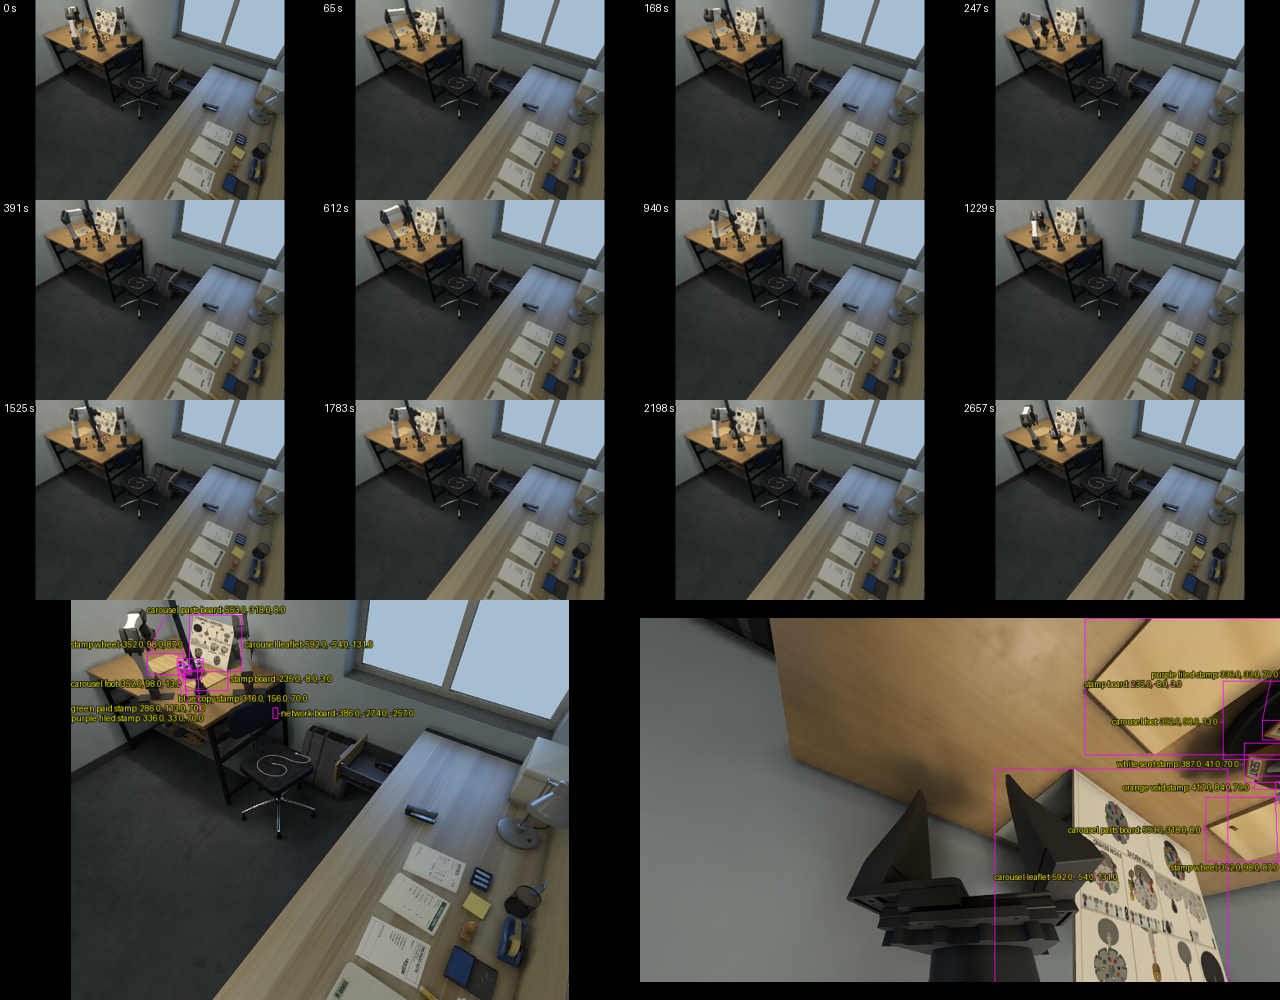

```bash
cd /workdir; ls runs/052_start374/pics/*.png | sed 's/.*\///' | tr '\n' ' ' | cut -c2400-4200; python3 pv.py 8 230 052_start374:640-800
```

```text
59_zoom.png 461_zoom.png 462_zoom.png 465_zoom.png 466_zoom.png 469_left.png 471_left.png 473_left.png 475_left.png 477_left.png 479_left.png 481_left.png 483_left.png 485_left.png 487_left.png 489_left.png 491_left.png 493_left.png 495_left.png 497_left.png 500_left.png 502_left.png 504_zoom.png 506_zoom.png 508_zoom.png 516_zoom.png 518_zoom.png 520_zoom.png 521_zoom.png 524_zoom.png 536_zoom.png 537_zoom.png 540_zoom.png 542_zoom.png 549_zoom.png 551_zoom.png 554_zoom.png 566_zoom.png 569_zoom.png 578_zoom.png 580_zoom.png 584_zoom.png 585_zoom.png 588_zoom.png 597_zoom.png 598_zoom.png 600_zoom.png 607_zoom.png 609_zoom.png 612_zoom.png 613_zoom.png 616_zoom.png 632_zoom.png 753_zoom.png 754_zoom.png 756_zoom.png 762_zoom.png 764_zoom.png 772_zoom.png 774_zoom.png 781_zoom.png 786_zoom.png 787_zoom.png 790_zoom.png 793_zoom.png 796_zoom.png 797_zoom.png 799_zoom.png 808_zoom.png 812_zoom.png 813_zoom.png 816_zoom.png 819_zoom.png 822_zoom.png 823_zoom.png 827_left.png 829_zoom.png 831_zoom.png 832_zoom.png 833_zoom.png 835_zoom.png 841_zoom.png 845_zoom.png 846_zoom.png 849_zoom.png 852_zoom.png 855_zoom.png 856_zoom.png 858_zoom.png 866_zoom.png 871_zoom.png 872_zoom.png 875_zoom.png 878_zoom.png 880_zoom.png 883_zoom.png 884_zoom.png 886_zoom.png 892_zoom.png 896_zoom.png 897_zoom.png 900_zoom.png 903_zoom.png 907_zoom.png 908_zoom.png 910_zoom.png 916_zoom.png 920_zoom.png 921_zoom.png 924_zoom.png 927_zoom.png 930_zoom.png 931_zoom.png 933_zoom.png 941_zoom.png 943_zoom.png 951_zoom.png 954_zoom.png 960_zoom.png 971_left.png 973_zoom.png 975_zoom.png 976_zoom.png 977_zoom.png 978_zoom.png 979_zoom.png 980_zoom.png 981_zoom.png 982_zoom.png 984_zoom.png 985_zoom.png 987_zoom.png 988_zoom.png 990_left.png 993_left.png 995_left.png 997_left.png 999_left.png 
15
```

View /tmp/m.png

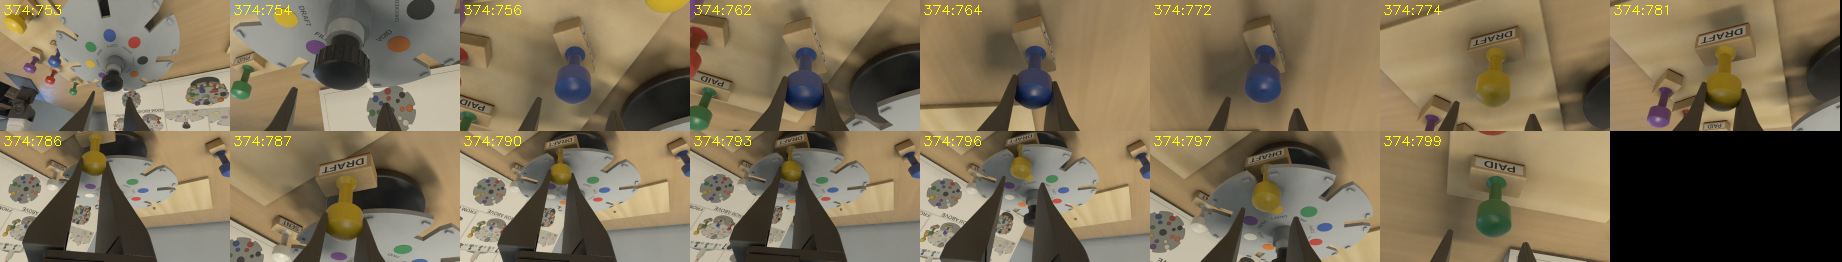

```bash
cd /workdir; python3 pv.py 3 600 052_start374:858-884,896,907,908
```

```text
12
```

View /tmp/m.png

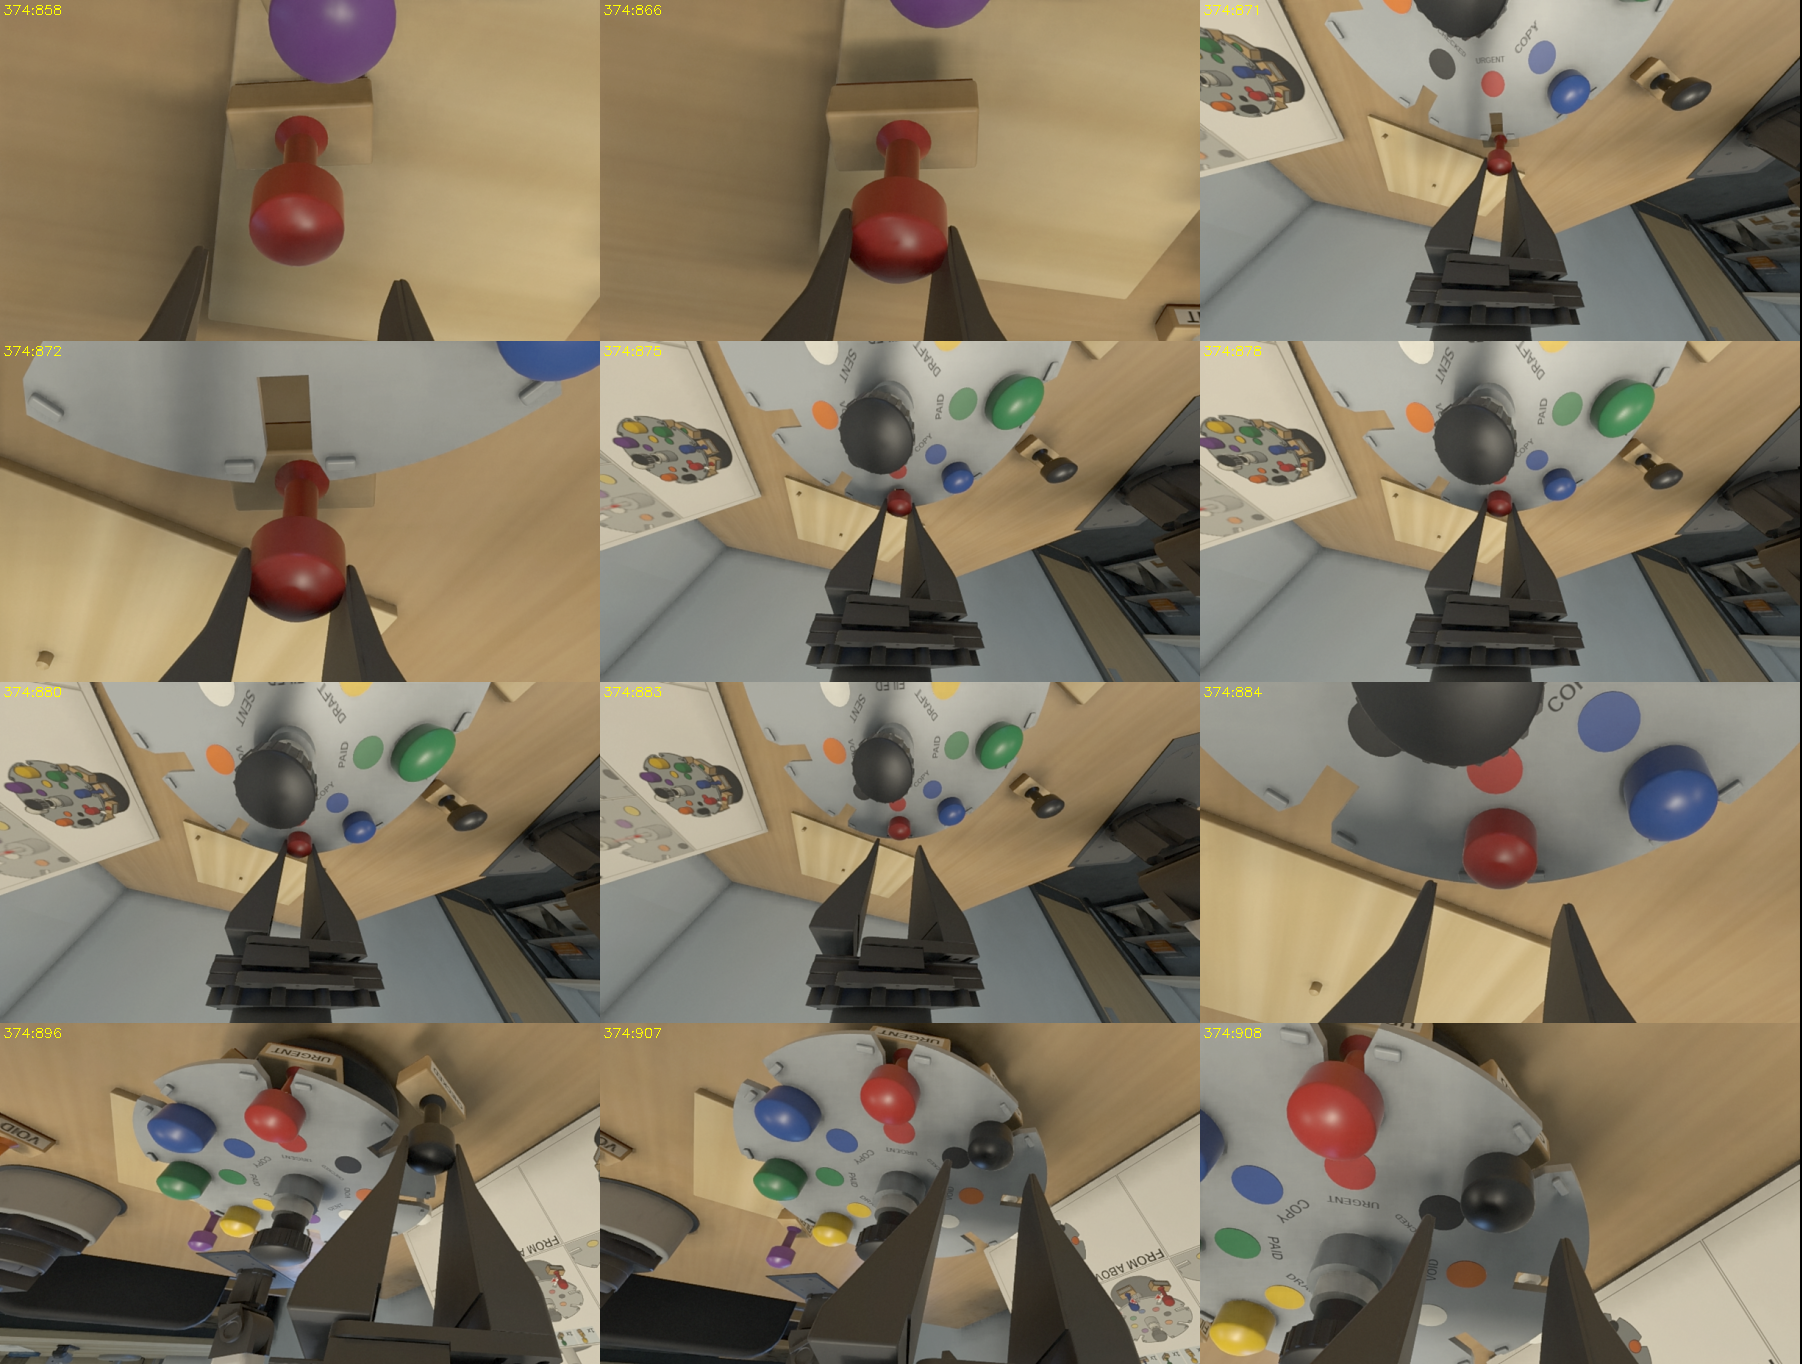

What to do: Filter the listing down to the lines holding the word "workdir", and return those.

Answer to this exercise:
cd /workdir; ls runs/052_start374/pics/*.png | sed 's/.*\///' | tr '\n' ' ' | cut -c2400-4200; python3 pv.py 8 230 052_start374:640-800
cd /workdir; python3 pv.py 3 600 052_start374:858-884,896,907,908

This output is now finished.